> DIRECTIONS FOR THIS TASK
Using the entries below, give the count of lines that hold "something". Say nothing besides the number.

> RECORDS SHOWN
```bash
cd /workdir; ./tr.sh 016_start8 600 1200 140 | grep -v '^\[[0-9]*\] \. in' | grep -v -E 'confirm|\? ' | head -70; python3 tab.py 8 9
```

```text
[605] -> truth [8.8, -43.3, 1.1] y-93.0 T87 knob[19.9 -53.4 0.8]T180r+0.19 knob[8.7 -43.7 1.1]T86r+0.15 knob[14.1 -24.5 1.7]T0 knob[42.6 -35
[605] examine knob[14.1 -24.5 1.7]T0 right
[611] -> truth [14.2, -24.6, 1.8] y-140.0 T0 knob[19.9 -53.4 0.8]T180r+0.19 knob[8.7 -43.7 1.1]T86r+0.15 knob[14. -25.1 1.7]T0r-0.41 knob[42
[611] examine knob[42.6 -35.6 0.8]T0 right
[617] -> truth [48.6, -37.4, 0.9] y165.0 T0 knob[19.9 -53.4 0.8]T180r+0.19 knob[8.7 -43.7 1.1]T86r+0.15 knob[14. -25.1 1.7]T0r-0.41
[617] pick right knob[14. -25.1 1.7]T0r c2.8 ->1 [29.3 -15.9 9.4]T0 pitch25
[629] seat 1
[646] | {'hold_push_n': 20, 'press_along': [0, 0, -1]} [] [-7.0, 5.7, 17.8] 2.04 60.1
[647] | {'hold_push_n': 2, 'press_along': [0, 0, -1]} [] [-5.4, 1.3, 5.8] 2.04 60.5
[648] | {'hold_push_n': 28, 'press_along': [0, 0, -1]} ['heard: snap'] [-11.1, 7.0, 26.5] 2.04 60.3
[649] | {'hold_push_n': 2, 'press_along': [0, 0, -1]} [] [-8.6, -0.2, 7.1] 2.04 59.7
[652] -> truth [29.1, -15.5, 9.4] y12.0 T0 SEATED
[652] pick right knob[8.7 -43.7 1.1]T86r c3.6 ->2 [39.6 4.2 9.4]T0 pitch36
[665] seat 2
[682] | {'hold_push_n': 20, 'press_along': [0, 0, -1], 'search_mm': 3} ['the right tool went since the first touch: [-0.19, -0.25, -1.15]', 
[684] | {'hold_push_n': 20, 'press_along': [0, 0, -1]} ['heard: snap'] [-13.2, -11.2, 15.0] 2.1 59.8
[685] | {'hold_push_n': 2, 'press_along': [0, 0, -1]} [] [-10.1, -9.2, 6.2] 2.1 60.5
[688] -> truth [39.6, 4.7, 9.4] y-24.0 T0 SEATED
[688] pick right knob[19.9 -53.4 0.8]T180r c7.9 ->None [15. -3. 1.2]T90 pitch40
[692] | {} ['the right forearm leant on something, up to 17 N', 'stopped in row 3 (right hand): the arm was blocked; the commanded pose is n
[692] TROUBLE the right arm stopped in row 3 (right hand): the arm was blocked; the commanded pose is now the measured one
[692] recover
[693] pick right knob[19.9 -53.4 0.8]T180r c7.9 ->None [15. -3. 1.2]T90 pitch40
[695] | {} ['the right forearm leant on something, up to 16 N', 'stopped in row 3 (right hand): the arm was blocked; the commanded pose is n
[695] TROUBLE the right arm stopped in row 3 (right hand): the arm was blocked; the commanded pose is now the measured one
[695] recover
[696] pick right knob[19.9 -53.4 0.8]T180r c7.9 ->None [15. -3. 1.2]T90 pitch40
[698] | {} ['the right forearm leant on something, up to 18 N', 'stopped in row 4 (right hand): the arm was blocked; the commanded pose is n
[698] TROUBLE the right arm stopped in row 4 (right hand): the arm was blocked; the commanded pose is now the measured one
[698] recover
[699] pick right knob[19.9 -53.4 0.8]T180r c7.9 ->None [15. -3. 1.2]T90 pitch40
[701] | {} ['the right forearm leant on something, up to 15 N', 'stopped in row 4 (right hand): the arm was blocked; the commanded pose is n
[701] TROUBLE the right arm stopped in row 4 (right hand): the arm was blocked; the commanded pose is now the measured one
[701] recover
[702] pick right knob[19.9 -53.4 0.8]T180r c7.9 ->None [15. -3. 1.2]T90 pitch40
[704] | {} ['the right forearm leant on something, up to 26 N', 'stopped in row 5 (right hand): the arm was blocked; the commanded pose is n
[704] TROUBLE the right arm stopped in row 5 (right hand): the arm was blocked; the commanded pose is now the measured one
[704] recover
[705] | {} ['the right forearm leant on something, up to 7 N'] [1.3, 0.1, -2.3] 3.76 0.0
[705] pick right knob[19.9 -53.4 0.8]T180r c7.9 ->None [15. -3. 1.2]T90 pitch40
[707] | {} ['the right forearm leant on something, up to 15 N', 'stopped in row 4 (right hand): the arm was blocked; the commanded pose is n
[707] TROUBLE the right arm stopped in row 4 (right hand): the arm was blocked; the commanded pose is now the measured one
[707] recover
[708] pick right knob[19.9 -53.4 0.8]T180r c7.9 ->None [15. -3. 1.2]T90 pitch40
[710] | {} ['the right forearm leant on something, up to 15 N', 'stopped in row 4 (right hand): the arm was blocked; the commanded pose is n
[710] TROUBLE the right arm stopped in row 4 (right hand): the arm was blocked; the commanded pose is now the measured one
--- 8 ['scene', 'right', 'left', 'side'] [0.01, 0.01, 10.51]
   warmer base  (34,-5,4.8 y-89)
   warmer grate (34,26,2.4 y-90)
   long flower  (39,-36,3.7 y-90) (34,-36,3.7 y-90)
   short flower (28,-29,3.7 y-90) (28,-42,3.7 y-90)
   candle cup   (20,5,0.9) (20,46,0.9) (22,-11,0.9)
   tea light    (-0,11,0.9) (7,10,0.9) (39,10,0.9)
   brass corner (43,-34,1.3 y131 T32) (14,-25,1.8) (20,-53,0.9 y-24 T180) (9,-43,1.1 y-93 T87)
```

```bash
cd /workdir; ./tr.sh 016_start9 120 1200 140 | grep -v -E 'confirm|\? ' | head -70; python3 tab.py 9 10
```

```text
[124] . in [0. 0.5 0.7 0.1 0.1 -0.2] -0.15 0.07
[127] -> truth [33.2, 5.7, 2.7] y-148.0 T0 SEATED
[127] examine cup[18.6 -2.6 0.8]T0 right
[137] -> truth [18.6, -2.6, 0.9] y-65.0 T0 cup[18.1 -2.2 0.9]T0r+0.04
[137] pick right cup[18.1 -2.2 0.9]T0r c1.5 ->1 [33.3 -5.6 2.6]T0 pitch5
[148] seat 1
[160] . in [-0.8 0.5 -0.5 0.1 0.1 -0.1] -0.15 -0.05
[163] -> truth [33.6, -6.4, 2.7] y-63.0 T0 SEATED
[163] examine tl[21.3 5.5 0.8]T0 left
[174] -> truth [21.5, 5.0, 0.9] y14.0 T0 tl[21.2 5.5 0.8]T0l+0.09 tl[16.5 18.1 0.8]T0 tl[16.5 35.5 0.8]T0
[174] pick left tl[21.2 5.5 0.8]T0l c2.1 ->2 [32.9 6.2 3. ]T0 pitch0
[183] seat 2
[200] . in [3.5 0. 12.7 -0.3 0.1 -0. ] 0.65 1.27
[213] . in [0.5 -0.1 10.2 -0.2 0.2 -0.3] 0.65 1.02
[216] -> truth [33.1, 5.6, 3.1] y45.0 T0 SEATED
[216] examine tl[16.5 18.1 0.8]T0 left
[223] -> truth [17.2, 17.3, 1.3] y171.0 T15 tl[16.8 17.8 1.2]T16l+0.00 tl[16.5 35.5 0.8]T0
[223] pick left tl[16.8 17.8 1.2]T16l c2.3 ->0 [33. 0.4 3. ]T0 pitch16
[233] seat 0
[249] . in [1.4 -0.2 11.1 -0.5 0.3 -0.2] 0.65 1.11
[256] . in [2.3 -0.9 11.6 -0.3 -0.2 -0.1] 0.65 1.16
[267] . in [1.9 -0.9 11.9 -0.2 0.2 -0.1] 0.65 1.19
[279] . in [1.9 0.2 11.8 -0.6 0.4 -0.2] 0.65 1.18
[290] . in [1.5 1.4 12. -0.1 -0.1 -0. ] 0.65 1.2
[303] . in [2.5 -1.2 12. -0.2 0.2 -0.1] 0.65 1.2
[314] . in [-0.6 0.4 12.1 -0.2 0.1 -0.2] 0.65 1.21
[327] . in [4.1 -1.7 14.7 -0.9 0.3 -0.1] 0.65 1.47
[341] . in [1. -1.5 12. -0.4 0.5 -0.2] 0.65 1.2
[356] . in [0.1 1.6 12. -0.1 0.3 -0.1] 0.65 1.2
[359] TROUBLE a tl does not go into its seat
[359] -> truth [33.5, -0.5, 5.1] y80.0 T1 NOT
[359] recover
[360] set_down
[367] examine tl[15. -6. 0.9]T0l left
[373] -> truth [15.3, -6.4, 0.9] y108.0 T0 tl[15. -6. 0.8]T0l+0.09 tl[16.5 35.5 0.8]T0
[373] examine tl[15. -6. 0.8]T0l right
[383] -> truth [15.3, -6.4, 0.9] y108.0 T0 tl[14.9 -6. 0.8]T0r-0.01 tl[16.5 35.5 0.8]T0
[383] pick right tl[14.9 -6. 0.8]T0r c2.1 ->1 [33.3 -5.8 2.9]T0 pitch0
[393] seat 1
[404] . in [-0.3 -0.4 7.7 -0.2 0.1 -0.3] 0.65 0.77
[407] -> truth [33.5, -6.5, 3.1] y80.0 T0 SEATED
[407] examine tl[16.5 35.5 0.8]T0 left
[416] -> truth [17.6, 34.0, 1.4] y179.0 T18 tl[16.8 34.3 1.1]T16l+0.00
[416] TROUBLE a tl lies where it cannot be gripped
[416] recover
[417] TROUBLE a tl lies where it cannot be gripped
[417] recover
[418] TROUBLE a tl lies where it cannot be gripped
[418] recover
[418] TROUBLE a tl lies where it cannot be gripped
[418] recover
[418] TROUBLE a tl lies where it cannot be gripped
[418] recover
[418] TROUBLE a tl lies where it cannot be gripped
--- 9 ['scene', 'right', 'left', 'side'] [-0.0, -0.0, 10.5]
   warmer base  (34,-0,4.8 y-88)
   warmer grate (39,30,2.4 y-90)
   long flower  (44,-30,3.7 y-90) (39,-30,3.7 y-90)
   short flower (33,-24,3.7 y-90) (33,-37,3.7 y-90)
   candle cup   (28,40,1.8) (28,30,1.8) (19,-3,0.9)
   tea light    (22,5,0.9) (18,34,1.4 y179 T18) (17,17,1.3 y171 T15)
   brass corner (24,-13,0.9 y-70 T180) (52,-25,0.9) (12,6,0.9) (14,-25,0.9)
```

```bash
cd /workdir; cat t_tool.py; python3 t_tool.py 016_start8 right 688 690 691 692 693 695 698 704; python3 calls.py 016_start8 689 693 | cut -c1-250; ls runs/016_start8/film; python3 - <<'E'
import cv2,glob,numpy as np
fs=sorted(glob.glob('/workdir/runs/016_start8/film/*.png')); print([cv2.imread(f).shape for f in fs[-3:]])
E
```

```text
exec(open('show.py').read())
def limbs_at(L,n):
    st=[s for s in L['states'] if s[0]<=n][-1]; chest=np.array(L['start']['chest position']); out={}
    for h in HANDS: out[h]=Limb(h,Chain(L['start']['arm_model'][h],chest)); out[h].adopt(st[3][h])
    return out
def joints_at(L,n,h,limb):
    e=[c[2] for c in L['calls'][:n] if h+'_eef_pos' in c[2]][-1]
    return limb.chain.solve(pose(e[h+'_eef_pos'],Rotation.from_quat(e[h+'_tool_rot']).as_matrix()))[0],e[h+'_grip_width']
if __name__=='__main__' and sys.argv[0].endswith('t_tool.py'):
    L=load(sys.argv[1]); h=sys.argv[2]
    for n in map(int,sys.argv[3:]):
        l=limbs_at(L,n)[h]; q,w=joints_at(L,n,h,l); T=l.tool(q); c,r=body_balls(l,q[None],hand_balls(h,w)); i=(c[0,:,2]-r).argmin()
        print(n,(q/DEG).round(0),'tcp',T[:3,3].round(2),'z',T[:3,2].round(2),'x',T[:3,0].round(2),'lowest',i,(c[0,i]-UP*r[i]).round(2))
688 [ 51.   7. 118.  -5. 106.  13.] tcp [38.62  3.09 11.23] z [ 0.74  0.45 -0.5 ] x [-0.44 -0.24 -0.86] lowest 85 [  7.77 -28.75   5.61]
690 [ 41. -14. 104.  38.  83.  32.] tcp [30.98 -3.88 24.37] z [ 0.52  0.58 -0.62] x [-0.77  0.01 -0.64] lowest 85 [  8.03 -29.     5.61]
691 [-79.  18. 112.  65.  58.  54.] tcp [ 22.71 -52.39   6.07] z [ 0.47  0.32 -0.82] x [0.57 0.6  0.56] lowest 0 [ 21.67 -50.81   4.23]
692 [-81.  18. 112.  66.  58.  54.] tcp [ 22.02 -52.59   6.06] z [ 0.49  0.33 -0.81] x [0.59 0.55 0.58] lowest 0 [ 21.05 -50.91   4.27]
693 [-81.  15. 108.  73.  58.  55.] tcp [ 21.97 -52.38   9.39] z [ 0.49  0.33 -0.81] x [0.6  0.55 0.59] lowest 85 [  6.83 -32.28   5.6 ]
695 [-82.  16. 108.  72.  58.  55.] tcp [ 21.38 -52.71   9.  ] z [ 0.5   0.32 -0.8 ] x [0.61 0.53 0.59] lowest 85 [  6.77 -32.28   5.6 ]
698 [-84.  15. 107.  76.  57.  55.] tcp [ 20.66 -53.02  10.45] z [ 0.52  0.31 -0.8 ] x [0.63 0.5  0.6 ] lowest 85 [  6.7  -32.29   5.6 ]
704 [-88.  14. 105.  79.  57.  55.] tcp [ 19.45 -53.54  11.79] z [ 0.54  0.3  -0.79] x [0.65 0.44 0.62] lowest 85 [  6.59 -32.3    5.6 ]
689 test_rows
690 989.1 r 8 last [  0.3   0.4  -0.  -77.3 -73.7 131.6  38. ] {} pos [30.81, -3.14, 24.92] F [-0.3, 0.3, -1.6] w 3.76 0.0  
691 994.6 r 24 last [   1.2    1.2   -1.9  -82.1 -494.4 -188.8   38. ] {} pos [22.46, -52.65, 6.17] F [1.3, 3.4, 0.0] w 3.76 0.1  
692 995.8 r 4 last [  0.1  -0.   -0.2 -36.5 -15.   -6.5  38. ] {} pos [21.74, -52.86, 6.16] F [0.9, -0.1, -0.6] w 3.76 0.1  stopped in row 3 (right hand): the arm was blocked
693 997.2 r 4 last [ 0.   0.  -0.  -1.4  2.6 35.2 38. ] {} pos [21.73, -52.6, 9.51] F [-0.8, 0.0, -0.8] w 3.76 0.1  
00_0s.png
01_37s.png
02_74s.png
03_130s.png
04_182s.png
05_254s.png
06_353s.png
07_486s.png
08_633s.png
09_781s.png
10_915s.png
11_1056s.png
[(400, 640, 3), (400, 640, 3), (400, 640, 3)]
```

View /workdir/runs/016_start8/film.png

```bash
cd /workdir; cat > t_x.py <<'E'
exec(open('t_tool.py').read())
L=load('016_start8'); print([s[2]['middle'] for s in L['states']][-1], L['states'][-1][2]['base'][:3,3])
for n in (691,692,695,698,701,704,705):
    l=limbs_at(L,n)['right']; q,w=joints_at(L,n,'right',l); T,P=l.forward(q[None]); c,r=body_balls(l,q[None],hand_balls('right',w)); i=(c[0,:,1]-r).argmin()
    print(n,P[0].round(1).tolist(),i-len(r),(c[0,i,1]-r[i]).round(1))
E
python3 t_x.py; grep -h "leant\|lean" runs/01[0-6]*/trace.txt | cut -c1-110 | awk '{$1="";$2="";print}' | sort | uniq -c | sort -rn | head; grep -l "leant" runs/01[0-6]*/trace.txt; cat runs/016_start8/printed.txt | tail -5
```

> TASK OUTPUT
8